Sleep disorders are disturbingly common. Approximately one-third of U.S. adults self-report insufficient sleep, according to the CDC. Sleep disorders often accompany heart disease, obesity, depression, Type 2 diabetes, and other chronic diseases and conditions, When a physician suspects a patient may have a sleep disorder, the standard test is polysomnography, aka a sleep study. Usually done at a sleep center or a hospital, a sleep study requires that you sleep during your normal sleeping time, so typically that means an overnight hooked up to sensors that monitor your brain waves, blood oxygen saturation, heart rate, respiration rate, and eye and leg movement. The entire process can be inconvenient at best for many patients, who would prefer to spend the night sleeping in their own bed.
London, England-based Acurable’s AcuPebble SA100 is an at-home sleep testing platform that promises to improve sleep studies and make them more convenient. The AcuPebble is a non-invasive wearable device that patients can use without an overnight stay in a hospital or sleep center. Patients use it by removing an adhesive cover and attaching the small hockey-puck shape device to their neck before they go to bed for the night. During the night, the AcuPebble’s acoustic sensor detects and records the sounds from the patient’s cardiac and pulmonary systems. It sends the data to an app running on an associated smartphone. The smartphone then transfers the data to the cloud, where algorithms analyze the data to detect issues such as obstructive sleep apnea (OSA), asthma, epilepsy, chronic obstructive pulmonary disease (COPD), and pneumonia. The platform generates a detailed sleep report and transmits the report to the patient’s medical professionals.
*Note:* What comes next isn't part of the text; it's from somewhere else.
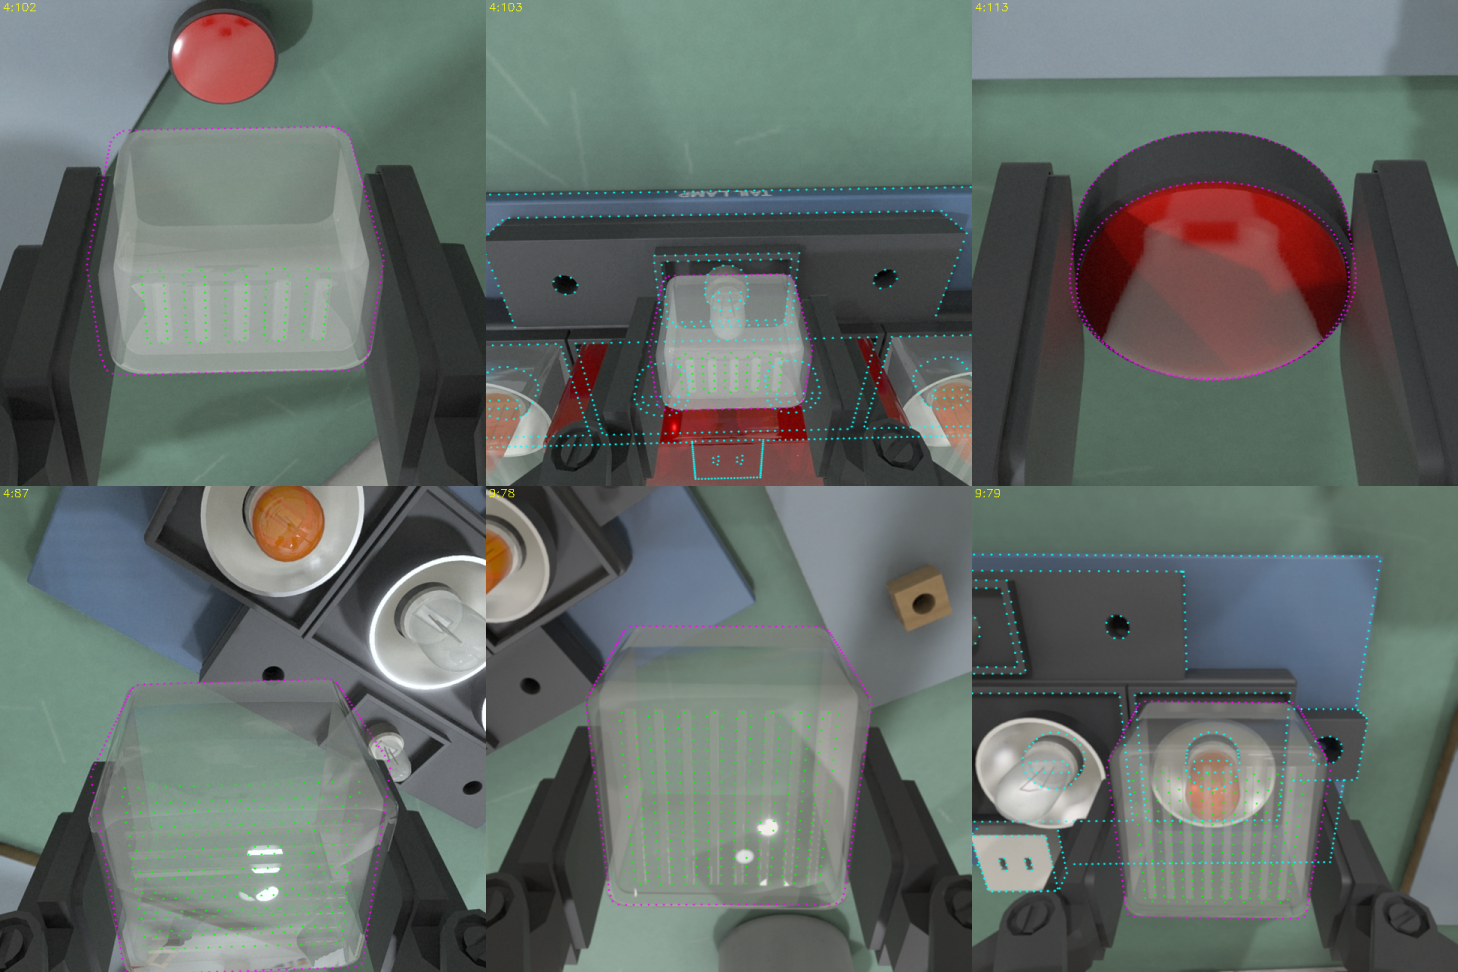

Acurable has both a CE mark to allow sales in Europe and FDA 150(k) clearance in the U.S., according to the company. Acurable reports two clinical tests for the AcuPebble SA100 in which the wearable device was more than 90% accurate compared with polysomnography software and at-home multi-channel polygraphy. After an initial release in the UK and Spain in 2021, Acurable recently obtained funding to expand its marketing to Europe and North America. We look forward to reading peer-reviewed studies with further measures of the platform’s accuracy.